Proposition de loi pour la protection "d'informations économiques" : encore du travail

Les motivations de cette proposition de loi sont certes louables, mais elle reste encore "à travailler" et il semble que l'arsenal juridique des moyens disponibles à ce jour, pour lutter contre les agissements indélicats, soit efficace et adpaté.

Une proposition de loi a été présentée à l'Assemblée Nationale en janvier 2011, relative à la protection des informations économiques, et tendant à modifier l'article 226-14 du Code pénal pour y insérer des sanctions réprimant l'atteinte aux dites informations.
Les auteurs de la proposition cherchent à protéger les actifs immatériels de l'entreprise, qui sortent du champ du brevet, et qui recouvrent les informations juridiques, financières, commerciales, scientifiques, techniques, économiques ou industrielles.
Selon eux, les textes en vigueur présentent une "cohérence et une efficacité lacunaires". Tout en reconnaissant la relative efficacité des mesures actuelles sur le plan de la réparation financière, les auteurs souhaitent "réprimer les agissements préjudiciables". Le ton est ainsi donné.

Les définitions données par le texte proposé soulèvent quelques interrogations.
Tout d'abord, les actes répréhensibles sont ceux qui consistent à : "s'approprier, conserver, reproduire ou porter à la connaissance d'un tiers non autorisé" les informations protégées.
L'auteur desdits actes est "toute personne non autorisée par le détenteur, ou par les dispositions législatives et réglementaires en vigueur". Le détenteur est quant à lui "la personne morale ou physique qui dispose de manière licite du droit de détenir ou d'avoir accès à cette information".

Les sanctions prévues sont celles de l'article 314-1 du Code pénal, qui sont doublées en cas "d'intention de nuire". On retrouve ici les difficultés liées à la preuve de cette intention. De plus, les peines sont également doublées lorsqu'il en est résulté "un profit personnel, direct ou indirect" pour l'auteur de l'infraction. En première lecture, on peut s'interroger sur les situations que cherche à couvrir ce paragraphe. En effet, l'auteur d'un acte répréhensible agit a priori par intérêt et en vue de son profit. S'agit-il ici d'invoquer ce qu'il est convenu d'appeler la mauvaise foi ?
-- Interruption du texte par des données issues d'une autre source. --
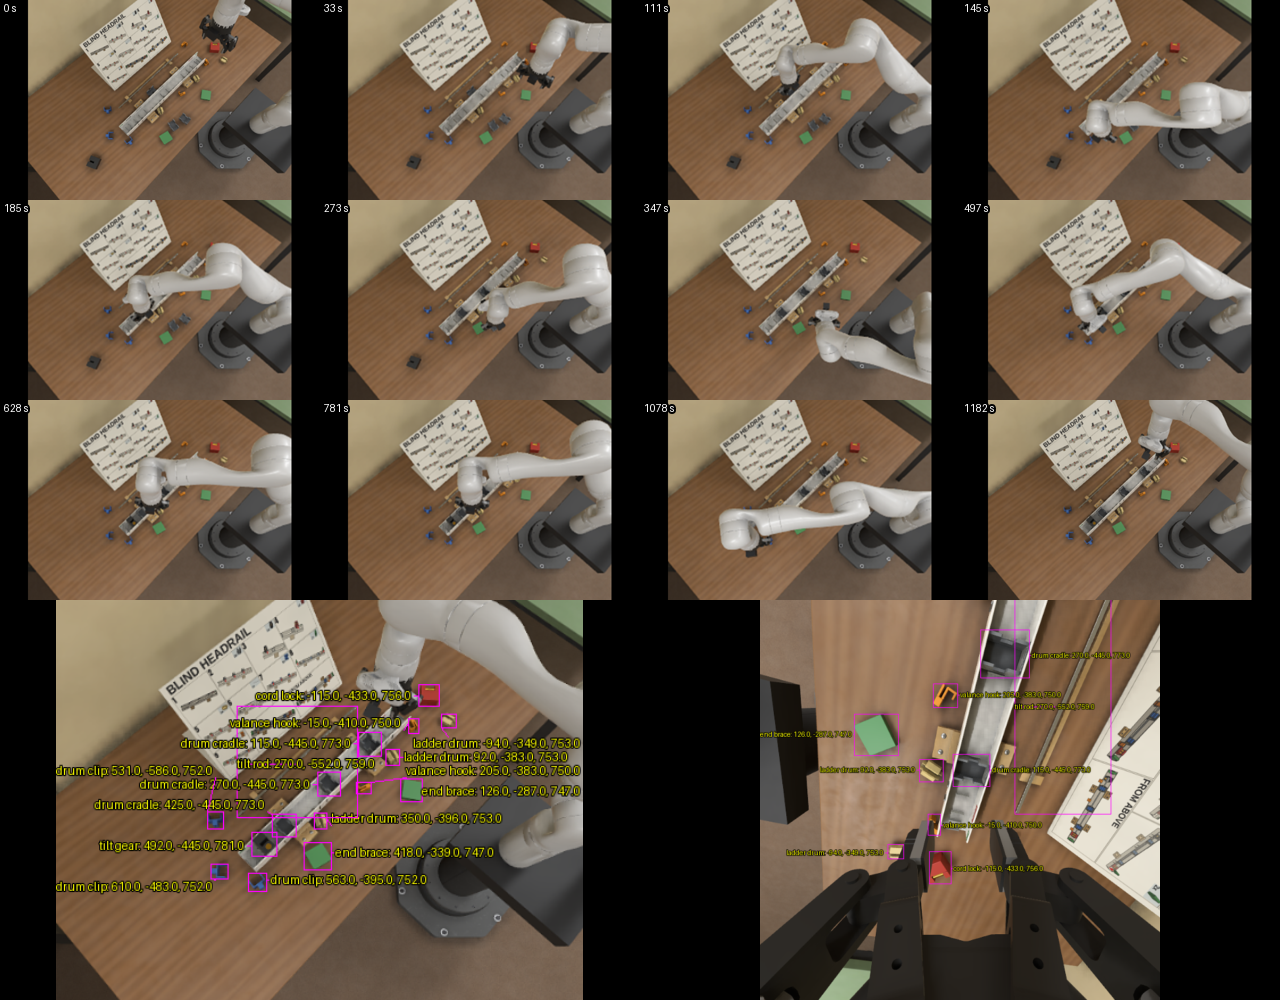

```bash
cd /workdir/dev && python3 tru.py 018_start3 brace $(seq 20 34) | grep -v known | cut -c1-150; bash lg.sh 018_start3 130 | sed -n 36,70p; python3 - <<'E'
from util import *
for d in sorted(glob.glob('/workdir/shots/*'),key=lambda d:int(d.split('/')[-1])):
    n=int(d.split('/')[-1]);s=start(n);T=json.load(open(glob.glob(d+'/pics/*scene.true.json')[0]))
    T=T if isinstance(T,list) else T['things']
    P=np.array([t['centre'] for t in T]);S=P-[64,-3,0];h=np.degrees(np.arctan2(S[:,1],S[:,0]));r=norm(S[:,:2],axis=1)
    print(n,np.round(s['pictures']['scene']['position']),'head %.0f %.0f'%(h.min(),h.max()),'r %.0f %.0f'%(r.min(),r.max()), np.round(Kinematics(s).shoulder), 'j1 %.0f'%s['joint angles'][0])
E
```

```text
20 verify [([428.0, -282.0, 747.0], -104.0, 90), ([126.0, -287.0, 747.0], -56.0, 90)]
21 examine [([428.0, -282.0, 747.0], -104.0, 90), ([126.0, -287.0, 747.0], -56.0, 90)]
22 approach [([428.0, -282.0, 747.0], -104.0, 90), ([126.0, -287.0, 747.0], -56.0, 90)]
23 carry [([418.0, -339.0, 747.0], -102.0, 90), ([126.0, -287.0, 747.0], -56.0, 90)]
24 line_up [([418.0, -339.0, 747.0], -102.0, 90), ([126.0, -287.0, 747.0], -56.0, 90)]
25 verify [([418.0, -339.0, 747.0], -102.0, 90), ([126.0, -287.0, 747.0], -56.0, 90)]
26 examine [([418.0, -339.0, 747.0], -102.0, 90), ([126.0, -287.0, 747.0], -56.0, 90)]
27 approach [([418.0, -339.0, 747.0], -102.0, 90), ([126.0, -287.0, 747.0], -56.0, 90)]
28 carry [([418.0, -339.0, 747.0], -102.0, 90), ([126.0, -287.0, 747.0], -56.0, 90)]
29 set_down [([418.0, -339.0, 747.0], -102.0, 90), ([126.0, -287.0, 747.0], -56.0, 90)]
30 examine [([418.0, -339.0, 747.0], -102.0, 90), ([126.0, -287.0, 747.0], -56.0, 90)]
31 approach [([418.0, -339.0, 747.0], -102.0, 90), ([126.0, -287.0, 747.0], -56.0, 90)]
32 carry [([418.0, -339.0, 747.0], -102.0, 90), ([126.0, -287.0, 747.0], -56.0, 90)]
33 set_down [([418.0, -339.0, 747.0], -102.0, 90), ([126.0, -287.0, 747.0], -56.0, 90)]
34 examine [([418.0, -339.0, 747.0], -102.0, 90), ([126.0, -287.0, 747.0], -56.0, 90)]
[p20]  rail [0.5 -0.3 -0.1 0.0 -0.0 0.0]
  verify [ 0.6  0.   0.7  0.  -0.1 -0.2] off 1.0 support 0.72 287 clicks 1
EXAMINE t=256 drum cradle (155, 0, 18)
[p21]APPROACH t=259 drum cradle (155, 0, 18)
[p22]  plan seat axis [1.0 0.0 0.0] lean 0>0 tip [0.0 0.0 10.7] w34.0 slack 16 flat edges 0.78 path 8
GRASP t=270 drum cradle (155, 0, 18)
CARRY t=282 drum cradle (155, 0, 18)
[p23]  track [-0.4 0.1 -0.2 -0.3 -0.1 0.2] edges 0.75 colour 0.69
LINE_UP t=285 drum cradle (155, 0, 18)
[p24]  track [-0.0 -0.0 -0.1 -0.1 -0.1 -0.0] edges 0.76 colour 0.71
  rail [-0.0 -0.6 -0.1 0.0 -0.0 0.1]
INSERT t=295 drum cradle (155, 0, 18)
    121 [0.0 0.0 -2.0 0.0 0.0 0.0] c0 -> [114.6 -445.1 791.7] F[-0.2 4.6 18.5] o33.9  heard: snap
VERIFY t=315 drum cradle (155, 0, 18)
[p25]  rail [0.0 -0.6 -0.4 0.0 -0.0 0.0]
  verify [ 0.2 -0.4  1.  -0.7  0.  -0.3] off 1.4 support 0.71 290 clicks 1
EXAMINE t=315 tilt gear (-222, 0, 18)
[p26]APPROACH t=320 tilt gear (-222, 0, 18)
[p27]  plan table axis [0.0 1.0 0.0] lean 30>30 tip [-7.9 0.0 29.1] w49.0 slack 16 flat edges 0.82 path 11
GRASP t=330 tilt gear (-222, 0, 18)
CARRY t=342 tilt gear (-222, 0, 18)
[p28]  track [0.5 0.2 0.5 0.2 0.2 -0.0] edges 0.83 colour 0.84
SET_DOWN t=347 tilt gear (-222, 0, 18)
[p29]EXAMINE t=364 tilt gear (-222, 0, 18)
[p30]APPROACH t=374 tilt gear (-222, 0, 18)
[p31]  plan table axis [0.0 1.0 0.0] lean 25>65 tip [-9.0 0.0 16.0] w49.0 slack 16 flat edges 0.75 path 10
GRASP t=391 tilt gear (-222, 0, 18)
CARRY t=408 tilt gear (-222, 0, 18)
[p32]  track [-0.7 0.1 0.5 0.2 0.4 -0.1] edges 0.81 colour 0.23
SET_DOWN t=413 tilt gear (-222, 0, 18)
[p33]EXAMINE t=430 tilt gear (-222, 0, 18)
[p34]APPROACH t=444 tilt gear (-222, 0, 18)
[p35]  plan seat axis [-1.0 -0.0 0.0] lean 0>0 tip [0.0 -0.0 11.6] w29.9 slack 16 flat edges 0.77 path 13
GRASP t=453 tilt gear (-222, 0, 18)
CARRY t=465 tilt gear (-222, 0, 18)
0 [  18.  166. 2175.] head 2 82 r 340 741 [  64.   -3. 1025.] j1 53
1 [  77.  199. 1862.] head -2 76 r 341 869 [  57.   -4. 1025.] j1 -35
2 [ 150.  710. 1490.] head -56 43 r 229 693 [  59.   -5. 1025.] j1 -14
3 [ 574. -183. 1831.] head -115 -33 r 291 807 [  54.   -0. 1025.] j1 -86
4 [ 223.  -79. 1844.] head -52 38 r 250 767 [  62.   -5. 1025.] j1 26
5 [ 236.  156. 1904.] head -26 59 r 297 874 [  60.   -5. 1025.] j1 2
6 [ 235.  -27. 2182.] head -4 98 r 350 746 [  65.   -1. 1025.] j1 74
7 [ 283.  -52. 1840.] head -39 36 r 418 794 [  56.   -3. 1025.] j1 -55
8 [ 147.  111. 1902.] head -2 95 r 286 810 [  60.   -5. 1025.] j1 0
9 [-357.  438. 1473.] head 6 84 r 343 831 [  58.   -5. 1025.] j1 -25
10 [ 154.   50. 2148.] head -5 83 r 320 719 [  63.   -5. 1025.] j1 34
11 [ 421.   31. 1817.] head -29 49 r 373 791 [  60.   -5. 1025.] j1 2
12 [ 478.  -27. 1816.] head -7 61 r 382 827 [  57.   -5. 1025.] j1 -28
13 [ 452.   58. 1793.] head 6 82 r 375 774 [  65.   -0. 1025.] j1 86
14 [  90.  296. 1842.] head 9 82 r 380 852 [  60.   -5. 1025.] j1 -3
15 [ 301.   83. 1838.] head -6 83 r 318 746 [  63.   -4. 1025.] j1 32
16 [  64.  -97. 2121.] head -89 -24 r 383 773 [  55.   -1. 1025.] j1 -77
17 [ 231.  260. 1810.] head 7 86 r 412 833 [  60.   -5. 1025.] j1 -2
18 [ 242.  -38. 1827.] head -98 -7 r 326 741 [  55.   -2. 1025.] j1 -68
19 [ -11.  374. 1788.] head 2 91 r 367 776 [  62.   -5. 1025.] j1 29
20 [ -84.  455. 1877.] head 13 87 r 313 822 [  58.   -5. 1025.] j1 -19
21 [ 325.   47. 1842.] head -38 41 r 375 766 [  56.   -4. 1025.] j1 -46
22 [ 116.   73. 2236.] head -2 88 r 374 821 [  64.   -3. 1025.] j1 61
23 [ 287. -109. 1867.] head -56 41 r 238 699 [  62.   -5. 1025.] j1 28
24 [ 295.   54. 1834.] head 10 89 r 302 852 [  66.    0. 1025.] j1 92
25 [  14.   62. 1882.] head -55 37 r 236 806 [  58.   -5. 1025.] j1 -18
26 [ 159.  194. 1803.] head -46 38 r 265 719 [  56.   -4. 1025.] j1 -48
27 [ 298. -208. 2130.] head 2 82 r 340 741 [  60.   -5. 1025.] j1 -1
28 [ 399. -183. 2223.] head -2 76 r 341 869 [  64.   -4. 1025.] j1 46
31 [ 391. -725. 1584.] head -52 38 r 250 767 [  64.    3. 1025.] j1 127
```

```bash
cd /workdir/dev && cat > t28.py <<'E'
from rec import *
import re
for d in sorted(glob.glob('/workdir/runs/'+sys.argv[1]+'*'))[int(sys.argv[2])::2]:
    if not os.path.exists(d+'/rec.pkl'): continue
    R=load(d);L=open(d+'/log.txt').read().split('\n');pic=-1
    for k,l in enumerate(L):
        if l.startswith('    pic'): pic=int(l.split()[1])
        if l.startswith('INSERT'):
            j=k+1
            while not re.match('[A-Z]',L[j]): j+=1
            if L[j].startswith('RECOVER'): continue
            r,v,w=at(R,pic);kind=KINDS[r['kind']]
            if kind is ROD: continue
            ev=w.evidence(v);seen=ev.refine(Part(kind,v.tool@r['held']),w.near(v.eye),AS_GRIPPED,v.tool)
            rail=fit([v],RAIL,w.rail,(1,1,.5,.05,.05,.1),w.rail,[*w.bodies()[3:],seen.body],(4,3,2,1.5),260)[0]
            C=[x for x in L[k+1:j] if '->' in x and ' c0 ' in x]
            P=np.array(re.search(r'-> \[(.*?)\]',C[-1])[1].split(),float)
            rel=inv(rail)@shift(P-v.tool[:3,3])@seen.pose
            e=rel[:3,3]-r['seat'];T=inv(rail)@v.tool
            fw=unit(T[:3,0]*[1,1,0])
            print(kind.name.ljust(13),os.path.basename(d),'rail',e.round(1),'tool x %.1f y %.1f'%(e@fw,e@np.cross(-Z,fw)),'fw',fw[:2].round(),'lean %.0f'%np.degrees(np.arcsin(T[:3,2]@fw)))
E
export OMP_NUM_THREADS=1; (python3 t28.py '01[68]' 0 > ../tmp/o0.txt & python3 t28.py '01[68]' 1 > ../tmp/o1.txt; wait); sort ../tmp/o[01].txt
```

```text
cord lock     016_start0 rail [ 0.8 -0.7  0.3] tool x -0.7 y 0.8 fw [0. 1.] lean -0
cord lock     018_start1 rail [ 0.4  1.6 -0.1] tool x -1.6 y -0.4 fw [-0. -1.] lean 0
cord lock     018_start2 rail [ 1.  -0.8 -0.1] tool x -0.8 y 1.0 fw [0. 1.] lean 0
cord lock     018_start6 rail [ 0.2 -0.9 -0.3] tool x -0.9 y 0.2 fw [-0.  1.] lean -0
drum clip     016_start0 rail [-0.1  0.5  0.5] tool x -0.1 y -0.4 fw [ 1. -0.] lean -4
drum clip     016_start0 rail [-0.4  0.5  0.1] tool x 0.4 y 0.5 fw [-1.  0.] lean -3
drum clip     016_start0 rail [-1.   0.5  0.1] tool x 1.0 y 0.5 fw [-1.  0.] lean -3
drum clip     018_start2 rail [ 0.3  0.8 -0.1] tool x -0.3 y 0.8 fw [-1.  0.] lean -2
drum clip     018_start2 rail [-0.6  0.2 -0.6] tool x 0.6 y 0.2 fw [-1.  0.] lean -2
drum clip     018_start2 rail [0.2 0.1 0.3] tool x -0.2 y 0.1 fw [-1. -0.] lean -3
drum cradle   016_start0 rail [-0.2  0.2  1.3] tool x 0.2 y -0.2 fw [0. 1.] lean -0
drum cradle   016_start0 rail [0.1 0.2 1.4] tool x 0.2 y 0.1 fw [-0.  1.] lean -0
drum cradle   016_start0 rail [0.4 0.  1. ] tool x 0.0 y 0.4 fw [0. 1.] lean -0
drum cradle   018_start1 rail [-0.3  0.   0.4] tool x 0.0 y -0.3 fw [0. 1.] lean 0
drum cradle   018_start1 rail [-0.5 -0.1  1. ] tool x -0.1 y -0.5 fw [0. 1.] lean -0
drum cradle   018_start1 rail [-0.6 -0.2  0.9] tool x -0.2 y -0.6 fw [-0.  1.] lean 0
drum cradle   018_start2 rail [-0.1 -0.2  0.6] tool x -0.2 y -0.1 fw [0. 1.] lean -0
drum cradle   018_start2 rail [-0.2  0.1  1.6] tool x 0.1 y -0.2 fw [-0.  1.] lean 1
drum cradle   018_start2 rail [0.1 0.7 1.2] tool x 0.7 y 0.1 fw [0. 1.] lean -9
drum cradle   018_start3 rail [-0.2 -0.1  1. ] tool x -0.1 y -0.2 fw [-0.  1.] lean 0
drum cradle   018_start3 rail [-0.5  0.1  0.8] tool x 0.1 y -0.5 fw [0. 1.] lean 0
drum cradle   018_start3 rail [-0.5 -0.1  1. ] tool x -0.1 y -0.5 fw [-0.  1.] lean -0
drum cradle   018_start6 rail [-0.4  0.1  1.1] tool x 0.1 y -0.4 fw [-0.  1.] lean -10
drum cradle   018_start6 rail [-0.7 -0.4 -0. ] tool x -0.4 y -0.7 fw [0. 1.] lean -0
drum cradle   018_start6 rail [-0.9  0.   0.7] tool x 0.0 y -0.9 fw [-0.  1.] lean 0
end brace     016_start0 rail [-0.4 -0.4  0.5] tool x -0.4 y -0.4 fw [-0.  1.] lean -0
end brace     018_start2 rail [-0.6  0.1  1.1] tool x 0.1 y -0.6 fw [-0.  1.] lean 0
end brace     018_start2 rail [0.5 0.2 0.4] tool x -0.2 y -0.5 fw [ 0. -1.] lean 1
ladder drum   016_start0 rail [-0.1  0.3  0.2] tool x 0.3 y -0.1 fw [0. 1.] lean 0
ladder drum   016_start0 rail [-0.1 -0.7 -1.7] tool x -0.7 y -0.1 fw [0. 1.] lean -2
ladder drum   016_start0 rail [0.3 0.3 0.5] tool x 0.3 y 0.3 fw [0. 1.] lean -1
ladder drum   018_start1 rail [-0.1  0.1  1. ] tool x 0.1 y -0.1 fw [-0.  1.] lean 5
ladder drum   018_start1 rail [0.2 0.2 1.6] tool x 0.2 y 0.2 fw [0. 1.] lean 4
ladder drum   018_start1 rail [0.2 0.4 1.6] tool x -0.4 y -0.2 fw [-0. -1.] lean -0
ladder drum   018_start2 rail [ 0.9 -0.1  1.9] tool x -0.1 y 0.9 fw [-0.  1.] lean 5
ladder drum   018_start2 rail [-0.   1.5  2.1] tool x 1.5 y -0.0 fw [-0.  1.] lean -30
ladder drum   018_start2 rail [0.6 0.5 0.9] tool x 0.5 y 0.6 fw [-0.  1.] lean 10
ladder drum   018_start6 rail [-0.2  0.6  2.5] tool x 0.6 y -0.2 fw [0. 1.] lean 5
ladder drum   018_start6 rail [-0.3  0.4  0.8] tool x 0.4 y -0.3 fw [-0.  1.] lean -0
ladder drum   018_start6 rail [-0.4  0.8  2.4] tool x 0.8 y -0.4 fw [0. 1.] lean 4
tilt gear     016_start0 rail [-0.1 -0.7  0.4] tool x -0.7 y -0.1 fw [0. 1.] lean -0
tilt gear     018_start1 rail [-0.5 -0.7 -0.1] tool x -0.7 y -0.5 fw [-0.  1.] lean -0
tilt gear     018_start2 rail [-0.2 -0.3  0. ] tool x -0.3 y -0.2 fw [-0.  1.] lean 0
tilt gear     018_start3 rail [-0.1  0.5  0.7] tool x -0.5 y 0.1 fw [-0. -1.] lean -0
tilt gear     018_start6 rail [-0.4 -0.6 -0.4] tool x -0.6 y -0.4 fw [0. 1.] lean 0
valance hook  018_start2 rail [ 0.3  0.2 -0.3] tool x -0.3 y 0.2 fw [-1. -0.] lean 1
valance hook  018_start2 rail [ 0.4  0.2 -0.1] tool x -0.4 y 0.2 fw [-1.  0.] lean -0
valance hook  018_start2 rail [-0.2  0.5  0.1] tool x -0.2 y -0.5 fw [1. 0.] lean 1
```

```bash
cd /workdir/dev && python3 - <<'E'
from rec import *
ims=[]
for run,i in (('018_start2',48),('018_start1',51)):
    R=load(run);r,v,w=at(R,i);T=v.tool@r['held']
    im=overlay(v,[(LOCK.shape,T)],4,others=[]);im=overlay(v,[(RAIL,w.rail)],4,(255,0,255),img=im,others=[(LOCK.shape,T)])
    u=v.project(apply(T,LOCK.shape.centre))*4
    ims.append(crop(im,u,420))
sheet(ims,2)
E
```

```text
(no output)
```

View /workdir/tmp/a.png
Pour ce qui est des informations à protéger, le nouvel article 226-14-2 en donne la définition suivante : "Sont qualifiées d'informations à caractère économique protégées, les informations ne constituant pas des connaissances générales librement accessibles par le public, ayant, directement ou indirectement, une valeur économique pour l'entreprise, et pour la protection desquelles leur détenteur légitime a mis en oeuvre des mesures substantielles conformes aux lois et usages, en vue de les tenir secrètes".
Sauf erreur, ceci ressemble fort à la définition communément admise du savoir-faire. En effet, on y retrouve le caractère secret, l'absence d'accès libre par le public, sa valeur économique pour l'entreprise, et le fait que des mesures substantielles aient été prises par cette dernière pour la protection de ces informations. Ainsi, la proposition de loi ne semble pas apporter d'éléments fondamentalement nouveaux quant à la nature des informations destinées à être protégées.

Reste le problème majeur, et d'ailleurs récurrent, à savoir identifier les informations en question. En effet, la charge de la preuve incombe au détenteur de ces dernières. Cette proposition de loi, malgré son intérêt et sa motivation louable, doit selon nous être affinée afin d'éviter des dérives qui pourraient résulter de ses interprétations divergentes possibles, qui pourraient menacer la sécurité des tiers.

Que les détenteurs des dites informations se rassurent : quel que soit le sort réservé par les députés à ce texte, il semble que les nombreux textes actuels offrent des possibilités élargies d'actions à l'encontre de tiers indélicats.